Rhett Lockyear

Personal information
- Full name: Rhett John Gaven Lockyear
- Born: 28 February 1983 (age 43) Mudgee, New South Wales, Australia
- Height: 1.82 m (6 ft 0 in)
- Batting: Right-handed
- Bowling: Right-arm medium
- Role: Batsman

Domestic team information
- 2004/05–2011/12: Tasmania
- 2011/12: Hobart Hurricanes
- 2012/13: Sydney Thunder
- FC debut: 29 November 2004 Tasmania v Queensland
- Last FC: 10 March 2010 Tasmania v Victoria
- LA debut: 25 January 2006 Tasmania v New South Wales
- Last LA: 22 December 2010 Tasmania v Western Australia

Career statistics
| Competition | FC | LA | T20 |
| Matches | 15 | 21 | 23 |
| Runs scored | 570 | 412 | 415 |
| Batting average | 19.00 | 24.23 | 18.04 |
| 100s/50s | 0/3 | 1/1 | 0/3 |
| Top score | 85 | 111 | 64 |
| Balls bowled | 126 | 12 | 60 |
| Wickets | 3 | 0 | 2 |
| Bowling average | 20/66 | – | 15.00 |
| 5 wickets in innings | 0 | – | 0 |
| 10 wickets in match | 0 | – | 0 |
| Best bowling | 1/1 | – | 2/20 |
| Catches/stumpings | 6/– | 13/– | 5/– |
- Source: Cricinfo, 5 July 2011

= Rhett Lockyear =

Australian cricketer (born 1983)

Rhett John Gaven Lockyear (born 28 February 1983) is an Australian former professional cricket player, who played for the Sydney Thunder and the Tasmanian Tigers. He plays club cricket for Tasmania University Cricket Club.

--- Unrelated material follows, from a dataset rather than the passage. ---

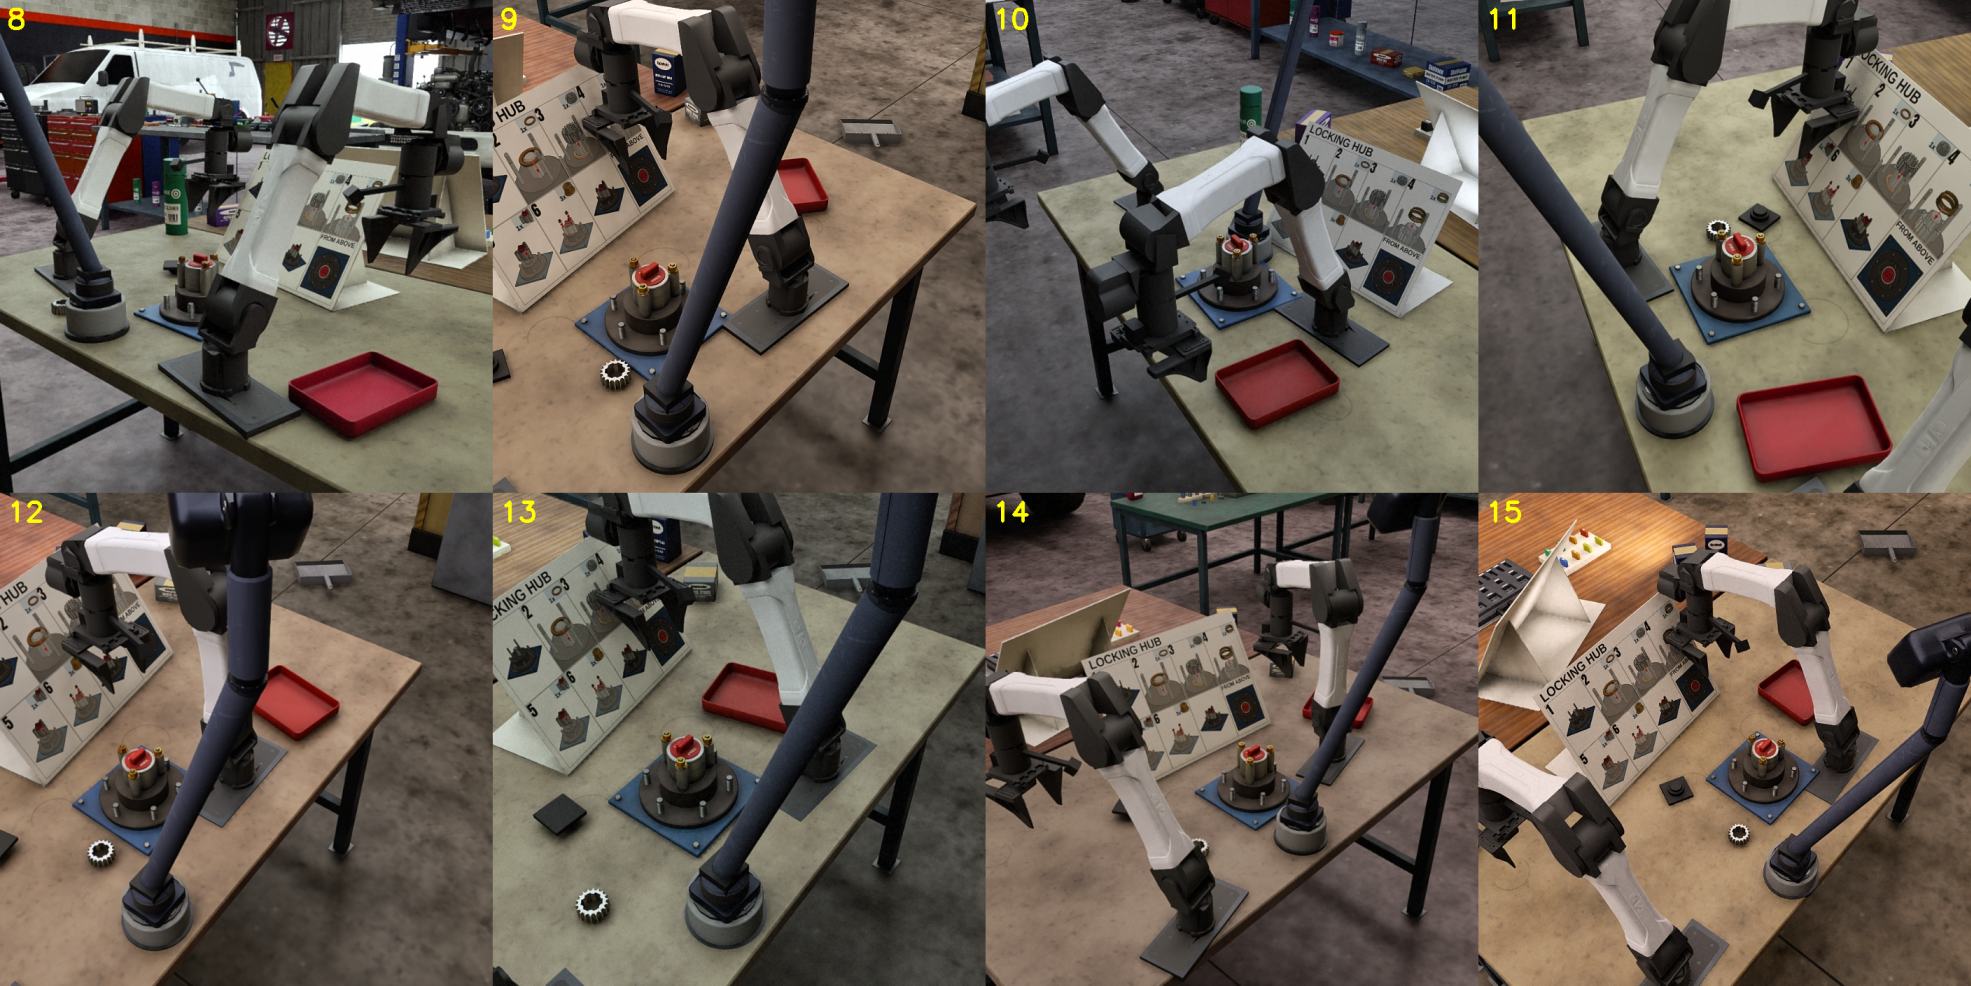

Rhett is a right-handed middle order batsman who has recurentely been performing consistently for club side University. He has had limited opportunities to establish himself in the Tiger's line-up.

On 18–20 November 2007, he assisted the Australian national side as a 12th man during the Hobart Test against Sri Lanka. In the first innings, he was involved in the run out of Farveez Maharoof and caught Michael Vandort off the bowling of Mitchell Johnson. In the second innings he was involved in the run out of Dilhara Fernando.

In October 2011 he was a member of the Australian squad at the 2011 Hong Kong International Cricket Sixes tournament. In the opening game against Ireland, he captained the team and retired not out on 31 runs.